As a star reaches the end of its time on the main sequence, it runs out of the hydrogen fuel it’s been fusing into helium. The rate it produces energy will diminish. Usually, a star’s surface exists in a state of tug-of-war. The outward push of the energy produced in the core balances the inwards pull of gravity. This is called hydrostatic equilibrium. But as the energy from hydrogen fusion diminishes, the star’s core will begin to shrink. This collapse of the core increases density and temperature, therefore actually increasing the outwards push of energy, causing the outer layers of the star to puff outwards, creating a red giant star. When the Sun eventually becomes a red giant star in approximately 4 to 5 billion years, its outermost layers will expand outwards somewhere between the orbits of Earth and Mars. The Earth will possibly be consumed.

In this red giant state, the star’s primary means of generating energy will shift from fusing hydrogen into helium towards fusing helium into carbon. Eventually, the red giant will run out of its remaining fuel and no longer be able to sustain its outwards push against gravity. At this point, the star will collapse, leaving behind its outermost shell as a planetary nebula.

The Afterlife of a Star

With gravity pulling everything in, a star the mass of the Sun will collapse down to the point where every single atom that makes it up is touching up against each other. Only the repulsion of the electrons of each atom keep the star from collapsing further. In this electron-degenerate state, it becomes a white dwarf. A white dwarf is no longer classified as a living star, as it no longer produces new energy. The white glow it emits is thermal energy that was entirely produced by its gravitational collapse and is slowly leaking out. It’s essentially the dead body of the star that is slowly losing its body heat. A white dwarf is predicted to last for hundreds of billions to trillions of years, once again meaning that no white dwarf in the universe has had the time to stop glowing. Once this phase ends, it will cool and dim until it becomes a black dwarf, a hypothetical form in which it would exist for an unfathomably long period.

If the dying star is far more massive than the Sun, when it collapses, it will do so far more violently, given its extra gravity. As it collapses down, it will do so with such force that new nuclear fusion will begin, and its outer layers will explode outwards in a supernova. What’s left behind after the supernova explosion depends again on how massive the star was before exploding.
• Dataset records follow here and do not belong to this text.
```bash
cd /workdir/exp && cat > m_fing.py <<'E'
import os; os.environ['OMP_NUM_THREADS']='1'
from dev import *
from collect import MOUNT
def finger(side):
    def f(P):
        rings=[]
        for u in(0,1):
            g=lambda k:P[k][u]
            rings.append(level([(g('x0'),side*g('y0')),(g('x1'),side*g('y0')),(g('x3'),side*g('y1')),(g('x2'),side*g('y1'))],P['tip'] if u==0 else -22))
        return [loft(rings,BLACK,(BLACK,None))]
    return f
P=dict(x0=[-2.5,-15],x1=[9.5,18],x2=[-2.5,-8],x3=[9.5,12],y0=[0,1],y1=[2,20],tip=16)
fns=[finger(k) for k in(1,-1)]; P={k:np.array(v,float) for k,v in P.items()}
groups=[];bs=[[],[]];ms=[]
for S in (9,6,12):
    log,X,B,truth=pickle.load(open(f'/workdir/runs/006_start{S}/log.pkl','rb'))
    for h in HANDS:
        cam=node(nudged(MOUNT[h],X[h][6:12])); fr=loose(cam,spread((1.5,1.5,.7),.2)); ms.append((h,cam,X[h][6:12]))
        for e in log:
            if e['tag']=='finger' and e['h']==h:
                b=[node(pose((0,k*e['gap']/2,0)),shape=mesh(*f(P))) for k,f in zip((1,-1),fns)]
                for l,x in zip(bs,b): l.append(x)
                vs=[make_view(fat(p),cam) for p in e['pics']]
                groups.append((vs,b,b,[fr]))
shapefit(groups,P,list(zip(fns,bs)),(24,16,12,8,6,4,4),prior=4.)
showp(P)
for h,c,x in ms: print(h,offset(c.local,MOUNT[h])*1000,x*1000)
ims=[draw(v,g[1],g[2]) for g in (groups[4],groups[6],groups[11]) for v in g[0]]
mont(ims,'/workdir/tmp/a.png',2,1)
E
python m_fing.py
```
On the lower end of the mass scale, a neutron star will be left behind. Like a white dwarf, a neutron star is the extremely dense remains of a star. However, its gravity was so powerful that it overcame the repulsive force of electrons and pushed the electrons all the way to the nucleus of the atom, causing the electrons and protons to combine and form neutrons. An atom is mostly empty space, but a neutron star has removed all of that empty space between the electrons and nucleus, creating the densest possible matter. Just a single tablespoon of the neutron-degenerate material from a neutron star would weigh as much as Mt. Everest. Technically, a neutron star is a single atomic nucleus the size of New York City.

But that’s not even the most extreme it can get. An even more massive star can have gravity strong enough to even force the neutrons to occupy the same space. That’s when you get a black hole, one of the most extreme objects we know of in the universe. In a black hole, the gravity is so strong that all the mass of the star has been condensed into a single infinitesimally small point. As a result, a black hole has such extreme gravity that not even light can escape from it. Hence the name black hole.

But, even after all that, the planetary nebulae left by white dwarfs and the supernova remnants left by neutron stars and black holes can spread out and enrich other stellar clouds, leading to the formation of the next generation of stars.